The basic functions are:

start(vm_name)

start the virtual machine with specified name

stop(vm_name, deallocate)

stop the virtual machine with specified name

resume(vm_name)

resume the suspended virtual machine with specified name

suspend(vm_name)

suspend the running virtual machine with specified name

destroy(vm_name)

destroy the virtual machine with specified name

list()

list all virtual machine in your cloud service account

status(vm_name)

show the working status of virtual machine with specified name

info(vm_name)

show all information about the virtual machine with specified name

get_public_ips(vm_name)

return the public ip of the virtual machine with specified name

set_public_ip(vm_name, public_ip)

set the public ip for the virtual machine with specified name

remove_public_ip(vm_name)

remove the public ip from virtual machine with specified name

Next we list some sample of running these functions for virtual machines in AWS, Azure and Openstack.

AWS VM Operations (Yu)

Before using the AWS Vm code, user has to update their AWS information into cloudmesh.yaml file in etc folder.

The Libcloud library has enough methods to support the operations for managing virtual machines in AWS. We use a cloudmesh-cloud/vm/Aws.py to create the driver based on the configuration to connect to AWS.

Inherit the Libcloud library, we did some modifications on AWSDriver to extend the operation.
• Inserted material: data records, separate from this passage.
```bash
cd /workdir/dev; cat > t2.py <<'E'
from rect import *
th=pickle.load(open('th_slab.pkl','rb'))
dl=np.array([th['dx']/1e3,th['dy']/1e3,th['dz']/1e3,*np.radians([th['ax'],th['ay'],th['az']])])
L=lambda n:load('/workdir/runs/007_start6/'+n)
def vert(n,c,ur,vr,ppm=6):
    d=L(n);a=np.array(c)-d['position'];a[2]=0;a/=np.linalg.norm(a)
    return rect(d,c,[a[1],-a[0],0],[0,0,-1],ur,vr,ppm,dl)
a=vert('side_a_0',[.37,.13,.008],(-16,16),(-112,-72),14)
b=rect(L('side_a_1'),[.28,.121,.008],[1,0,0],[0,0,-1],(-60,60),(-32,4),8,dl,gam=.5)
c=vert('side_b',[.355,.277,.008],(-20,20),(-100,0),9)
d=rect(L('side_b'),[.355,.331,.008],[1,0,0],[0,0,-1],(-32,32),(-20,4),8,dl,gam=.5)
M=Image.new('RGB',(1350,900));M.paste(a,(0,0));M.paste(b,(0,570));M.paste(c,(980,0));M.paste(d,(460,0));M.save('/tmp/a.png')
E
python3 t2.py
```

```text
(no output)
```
The create_node method would create a virtual machine in AWS based on the configuration of cloudmesh.yaml file

Here are some samples for running these operations by using cloudmesh-cloud:

First, user would create the virtual machine in AWS.

$ cms vm create
Collection(Database(MongoClient(host=['127.0.0.1:27017'],
           document_class=dict, tz_aware=False, connect=True),
           'cloudmesh'), 'cloud')
Thread: updating the status of node
Created base-cloudmesh-yuluo-4
PING 52.39.13.229 (52.39.13.229): 56 data bytes

--- 52.39.13.229 ping statistics ---
1 packets transmitted, 0 packets received, 100.0% packet loss

VM Refactoring

In addition, in order to offer more flexibilities to our users, we also developed vmrefactor (cloudmesh-cloud/vm/VmRefactor.py) to allow users to customize the flavors of their running instances and services in different providers.

resize(vm_name, size)

resize the virtual machine with specified size object

confirm_resize(vm_name)

some providers requires confirmation message to complete resize() operation

revert(vm_name)

revert a resize operation. Revert the virtual machine to previous status

rename(vm_name, newname)

rename the virtual machine

rebuild(vm_name, image)

rebuild the virtual machine to another image/OS with image object.

Currently, major providers usually charge users according to their usage. It might be finacially wise sometimes to shift between different service size to reduce unnecessary cost. VmRefactor is designed based on this idea to help users to achieve higher cost efficiency. VmRefactor can also help users navigate thier management tasks especially when they have many different tasks on the run=.